Mr.T, ... Business Consultant!

Franky sent me a link to Mr. T's new reality show, I Pity the Fool, knowing I'm a huge T fan (Pete from DiData even sent me a Mr.T In Your Pocket the other day!!).

So I'm sitting at my desk at 11am Monday morning, watching Mr. T, while people walk by my desk, probably thinking, "What the hell is that DPE guy doing now!!?"

I have to say, Mr. T is the bomb ditty! No joke, that first episode hit home one absolutely simple yet powerful truth, "Treat your customer right!"

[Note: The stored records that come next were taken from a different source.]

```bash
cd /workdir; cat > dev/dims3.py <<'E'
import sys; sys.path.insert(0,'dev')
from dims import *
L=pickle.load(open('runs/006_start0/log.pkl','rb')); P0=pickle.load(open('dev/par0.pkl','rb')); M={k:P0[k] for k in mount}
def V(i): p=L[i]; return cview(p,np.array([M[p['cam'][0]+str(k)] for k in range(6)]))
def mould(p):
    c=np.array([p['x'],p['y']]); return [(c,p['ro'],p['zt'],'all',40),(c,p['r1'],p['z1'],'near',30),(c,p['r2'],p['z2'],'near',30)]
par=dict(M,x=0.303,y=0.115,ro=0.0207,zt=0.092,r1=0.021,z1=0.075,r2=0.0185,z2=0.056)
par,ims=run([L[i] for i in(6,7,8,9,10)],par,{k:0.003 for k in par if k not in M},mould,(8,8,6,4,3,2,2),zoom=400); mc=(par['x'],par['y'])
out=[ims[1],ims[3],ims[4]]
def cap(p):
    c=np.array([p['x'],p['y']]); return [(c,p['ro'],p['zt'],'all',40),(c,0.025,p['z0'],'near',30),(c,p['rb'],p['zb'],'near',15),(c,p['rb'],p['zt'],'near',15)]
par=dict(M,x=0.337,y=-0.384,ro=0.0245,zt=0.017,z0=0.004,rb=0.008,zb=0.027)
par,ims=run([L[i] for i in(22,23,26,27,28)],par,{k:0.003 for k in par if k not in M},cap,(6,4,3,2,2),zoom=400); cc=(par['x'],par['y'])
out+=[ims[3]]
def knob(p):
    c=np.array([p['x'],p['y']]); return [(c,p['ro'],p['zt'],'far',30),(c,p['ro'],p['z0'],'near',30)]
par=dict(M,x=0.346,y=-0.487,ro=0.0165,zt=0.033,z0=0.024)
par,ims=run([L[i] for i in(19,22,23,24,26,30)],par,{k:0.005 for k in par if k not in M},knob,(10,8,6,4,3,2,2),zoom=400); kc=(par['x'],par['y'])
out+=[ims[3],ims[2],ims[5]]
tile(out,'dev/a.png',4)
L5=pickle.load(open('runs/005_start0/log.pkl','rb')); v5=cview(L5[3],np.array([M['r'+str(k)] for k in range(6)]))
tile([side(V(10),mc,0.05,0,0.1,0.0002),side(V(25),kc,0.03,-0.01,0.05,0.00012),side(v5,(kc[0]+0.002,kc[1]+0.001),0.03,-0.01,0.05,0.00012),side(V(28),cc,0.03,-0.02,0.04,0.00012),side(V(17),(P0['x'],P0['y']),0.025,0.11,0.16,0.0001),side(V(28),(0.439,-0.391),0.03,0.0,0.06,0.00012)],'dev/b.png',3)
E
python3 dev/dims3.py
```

See, early in my career, I learnt that when dealing with anyone, especially customers, you have two choices, the first is you can tell them what you think they want to hear, or you can tell them how it is. Simple case in point, despite your best laid plans, things can sometimes go awry. I remember once when I first started working, I was on a project where the development team headed down a path, and approaching our delivery date, realized we had made a pretty big boo boo, and had to backtrack and try another approach. Our team leader didn't want to tell the customer, so instead, he made up a big story about some third party not doing the right thing, etc. Problem was, the customer had a friend who worked for the third party, and when the customer approached his friend and asked why this had occurred, the friend completely disputed the story. This escalated pretty quickly, and before anyone knew, the mob I was working for got dropped as the supplier, lost the customer forever (including some others) and also got dragged through the court by the third party! That was just one story, I have many more (as do most of you!).

Over the years I have realized that the best approach when dealing with a customer in the software game (well, any game really) is to treat them as a partner, not a customer. When I ran my own business, I had one simple rule; we have no customers, just partners. Why? Well, most people walk into an engagement with the concept of one side being the provider, and the other the consumer. That's fine with ham sandwiches and coffee, but with software, it's not just about taking down an order. It's about sharing your customers vision, understanding their history, predicting their trajectory, and wanting it as bad as they do. It's why people say "no one will ever take your business as seriously as you do!". You have to become part of your customers business and want it to succeed, which means you won't screw them around, and you must also want to do the best job for them because their success will ensure your success (there is an old sales tale about successful customers paying the bills!). As they say, 'a rising tide lifts all boats'.

You have to walk into any customer situation as their partner, yes there will be a process where money is exchanged, but that's for the accountants to worry about. You must walk in there as the partner who will use all your knowledge, experience, resources and connections to get the customer from were they are now, to where they want to be. Yes you may stumble here and there, but if you take the approach of being a partner, then you can approach the customer at any stage and tell them what's going on. After all, it's not your problem, it's everyone's problem. Don't get into the situation of keeping things from your customer! You wouldn't do it to your business partners, don't do it to your customers. Otherwise they will be forced to treat you like a child; I think all of us have been in that customer meeting where the customer has had to take on that motherly tone while they try to ascertain where in the vendor's schoolbag did they hide the rest of the software! Oh, and don't think you are doing the customer a favor by running the old "need to know" game! Trust me, there is nothing they don't need to know!

The other aspect is qualifying your customers properly. I don't mean the old skool qualification technique of do they have money and want to spend it, I mean, is this customer engaging me because they want me to assist them as a technology specialist and are reasonable about the potential for success, or is this a customer who has no idea of what their requirement is and does not know what it's going to take to make it happen. As Mr. T will tell you, the latter will only bring you pity fool! I've seen so many companies get greedy and take on any customer just for the work, only to realize that you are locked in the misguided customer death spiral where they never actually had a vision of success, so nothing you can do will magically create one! What you and your customer must always do is sit down, work out what it is the customer needs delivered, what it will look and smell like, how it will improve their business, and what the plan of attack is. Without these core things, you'll just end up doing stuff and no one will know why, or even care, and worst still, your customer will wander why they are paying you to do it, and eventually turn nasty.

Ahh, all this from one episode of I Pity the Fool! Jeez, I hope some of the business and consulting schools start prescribing this for their graduates! Mr.T, Business Coach, now I'd pay for that kind of on the job training!